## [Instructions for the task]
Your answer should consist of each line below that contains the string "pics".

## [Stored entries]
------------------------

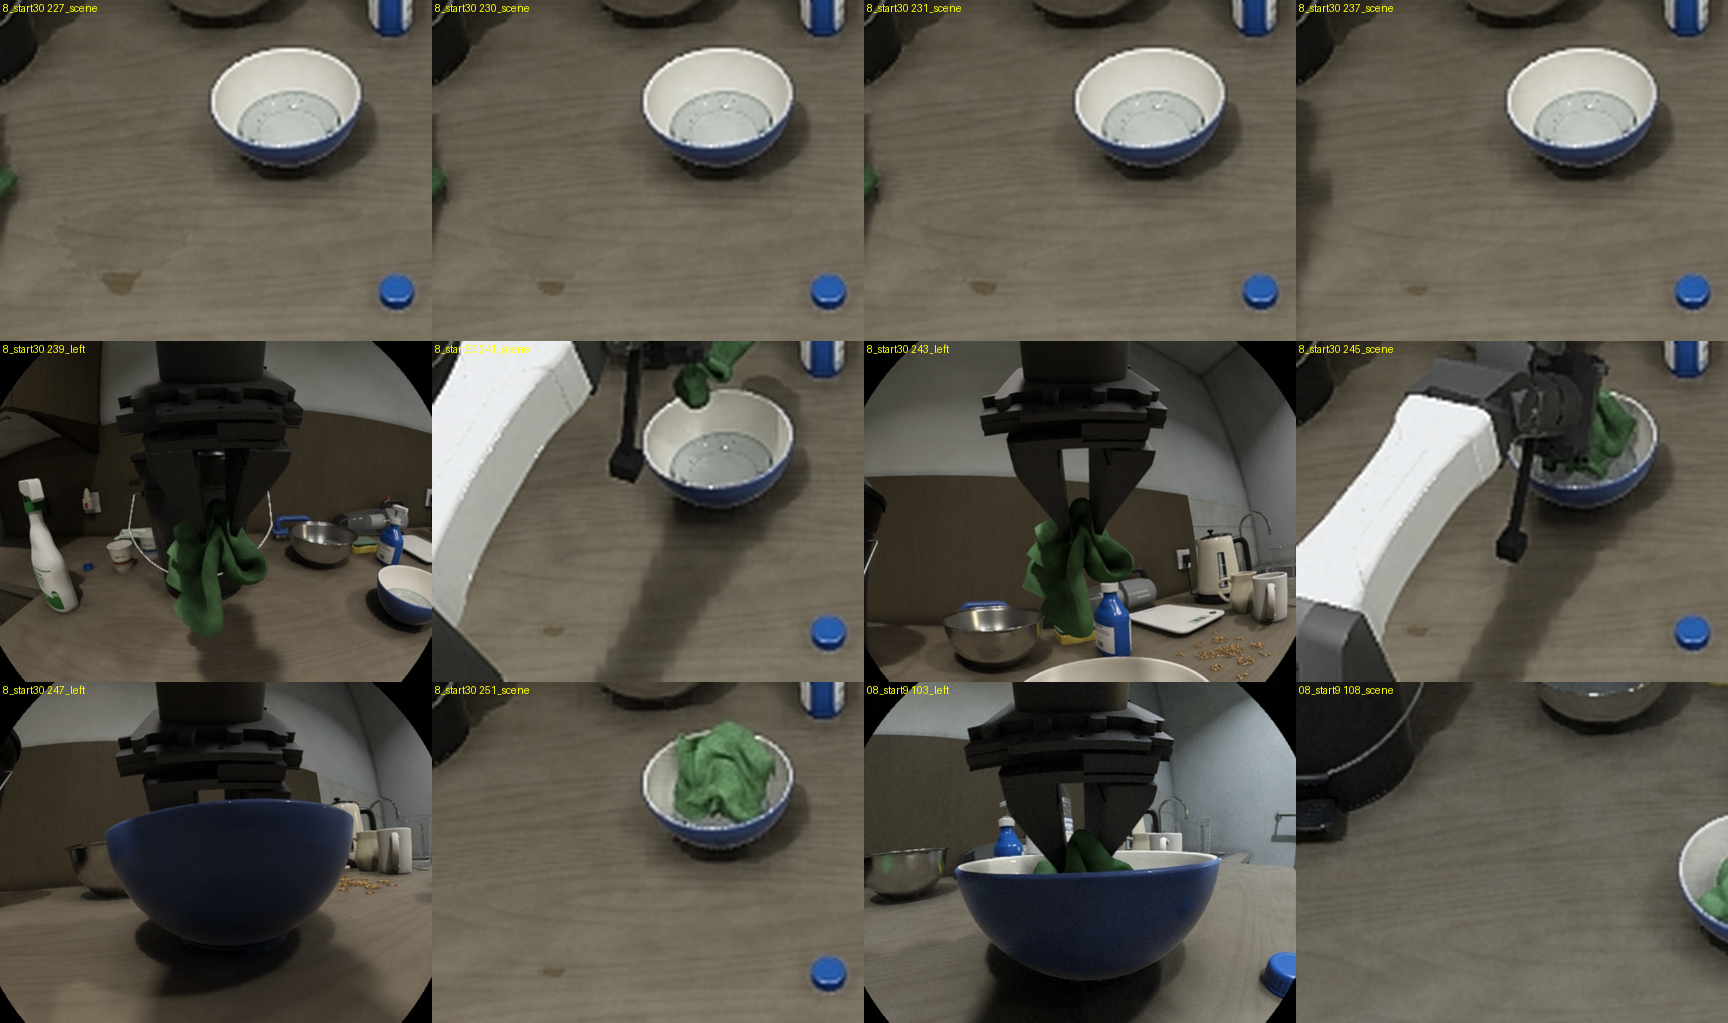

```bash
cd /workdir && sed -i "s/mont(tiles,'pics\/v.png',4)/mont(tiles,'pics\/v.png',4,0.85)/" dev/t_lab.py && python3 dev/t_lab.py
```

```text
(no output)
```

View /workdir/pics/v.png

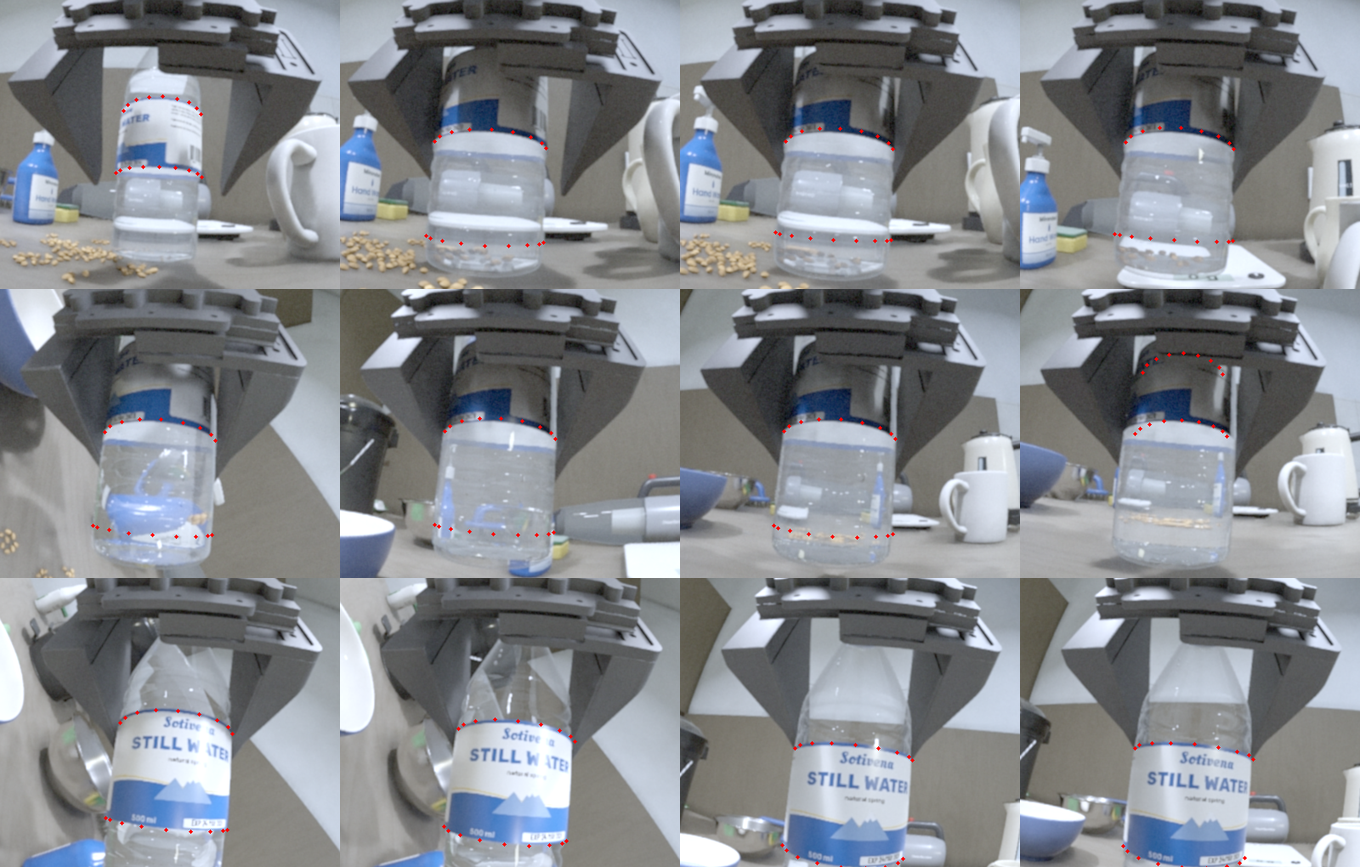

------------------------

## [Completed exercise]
cd /workdir && sed -i "s/mont(tiles,'pics\/v.png',4)/mont(tiles,'pics\/v.png',4,0.85)/" dev/t_lab.py && python3 dev/t_lab.py
View /workdir/pics/v.png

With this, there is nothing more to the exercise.